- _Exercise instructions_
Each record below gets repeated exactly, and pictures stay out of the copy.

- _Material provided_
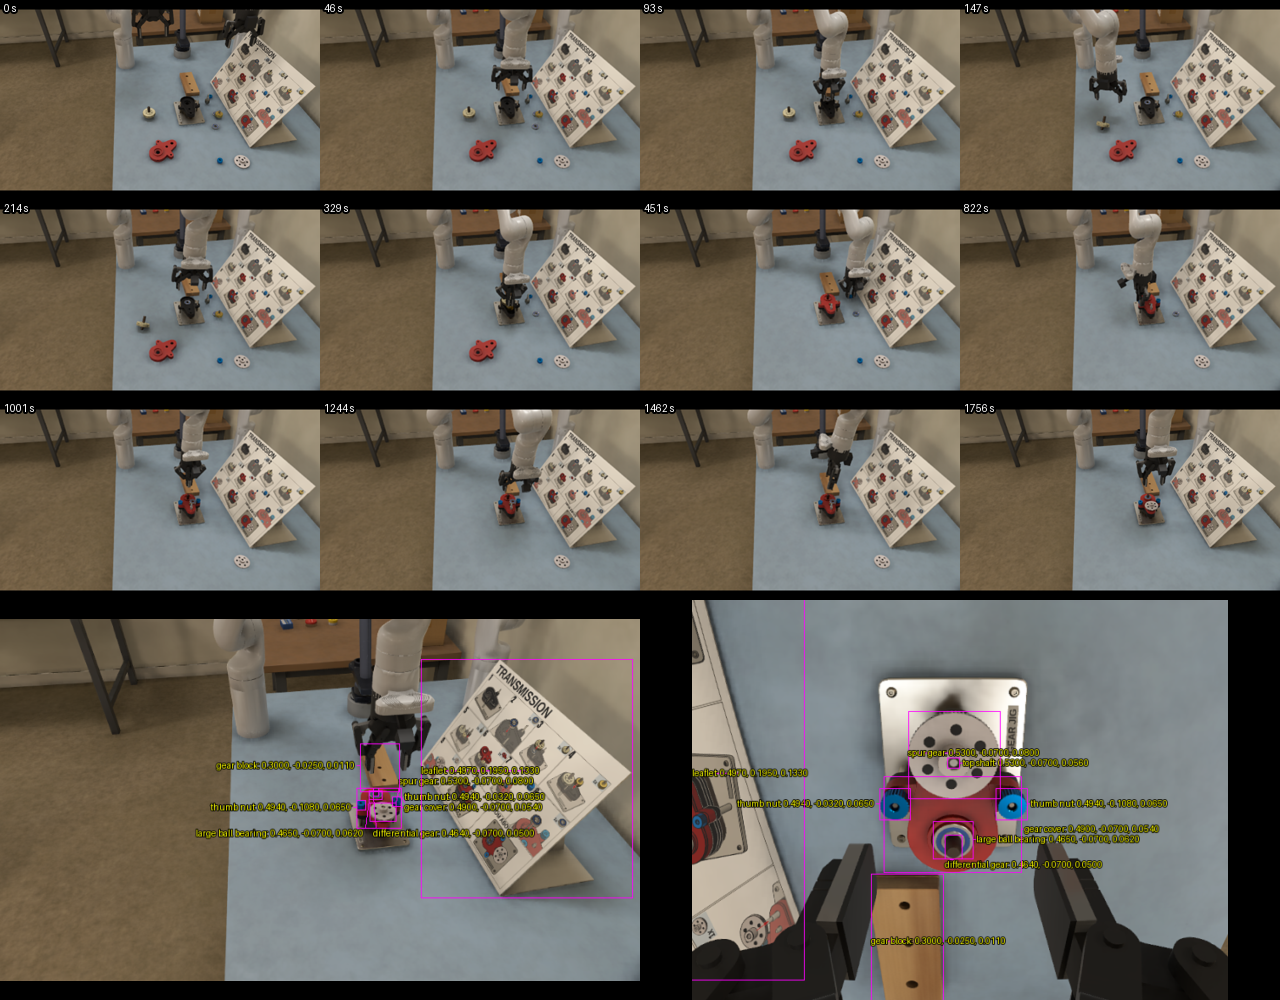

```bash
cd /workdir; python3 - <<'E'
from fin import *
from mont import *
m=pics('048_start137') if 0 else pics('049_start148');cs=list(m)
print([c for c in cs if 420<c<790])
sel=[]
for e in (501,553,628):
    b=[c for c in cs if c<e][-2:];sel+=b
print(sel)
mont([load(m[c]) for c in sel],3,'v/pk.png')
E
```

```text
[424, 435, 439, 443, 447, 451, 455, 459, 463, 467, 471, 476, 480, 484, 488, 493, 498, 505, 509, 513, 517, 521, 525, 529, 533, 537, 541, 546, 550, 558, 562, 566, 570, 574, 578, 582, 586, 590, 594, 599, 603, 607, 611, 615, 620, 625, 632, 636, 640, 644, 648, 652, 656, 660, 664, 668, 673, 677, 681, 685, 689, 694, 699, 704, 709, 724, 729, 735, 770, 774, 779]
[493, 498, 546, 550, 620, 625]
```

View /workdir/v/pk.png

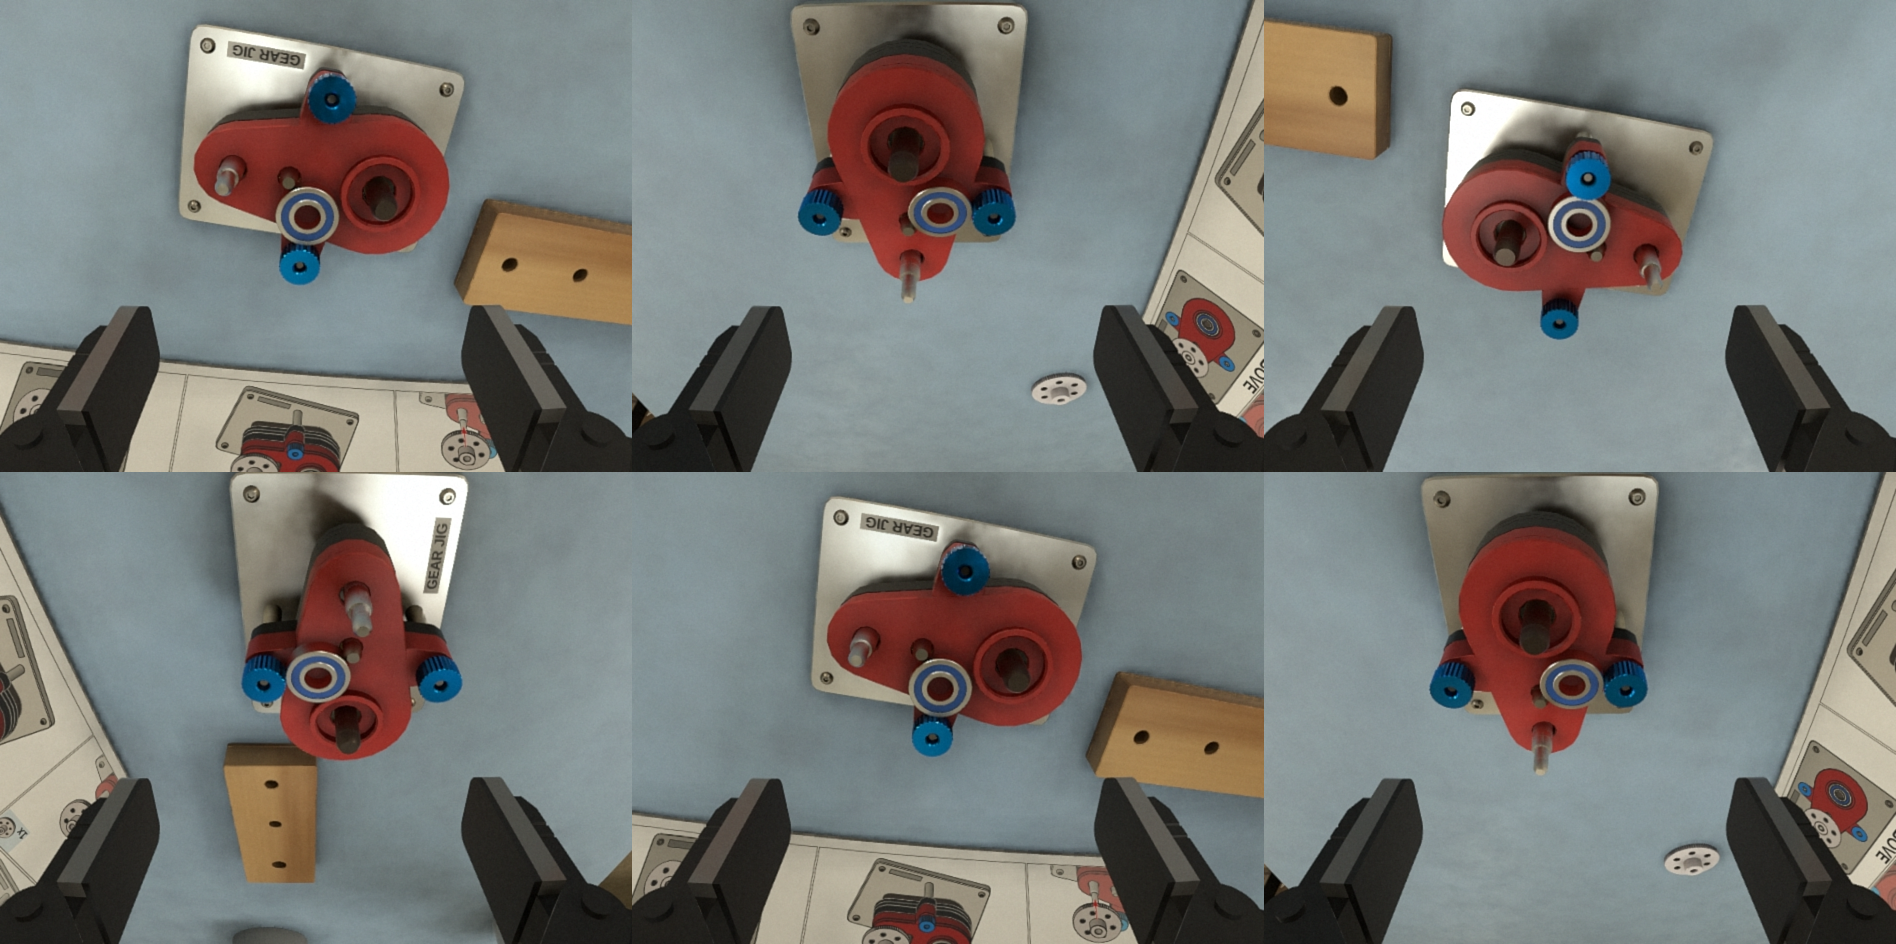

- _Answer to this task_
```bash
cd /workdir; python3 - <<'E'
from fin import *
from mont import *
m=pics('048_start137') if 0 else pics('049_start148');cs=list(m)
print([c for c in cs if 420<c<790])
sel=[]
for e in (501,553,628):
    b=[c for c in cs if c<e][-2:];sel+=b
print(sel)
mont([load(m[c]) for c in sel],3,'v/pk.png')
E
```

```text
[424, 435, 439, 443, 447, 451, 455, 459, 463, 467, 471, 476, 480, 484, 488, 493, 498, 505, 509, 513, 517, 521, 525, 529, 533, 537, 541, 546, 550, 558, 562, 566, 570, 574, 578, 582, 586, 590, 594, 599, 603, 607, 611, 615, 620, 625, 632, 636, 640, 644, 648, 652, 656, 660, 664, 668, 673, 677, 681, 685, 689, 694, 699, 704, 709, 724, 729, 735, 770, 774, 779]
[493, 498, 546, 550, 620, 625]
```

View /workdir/v/pk.png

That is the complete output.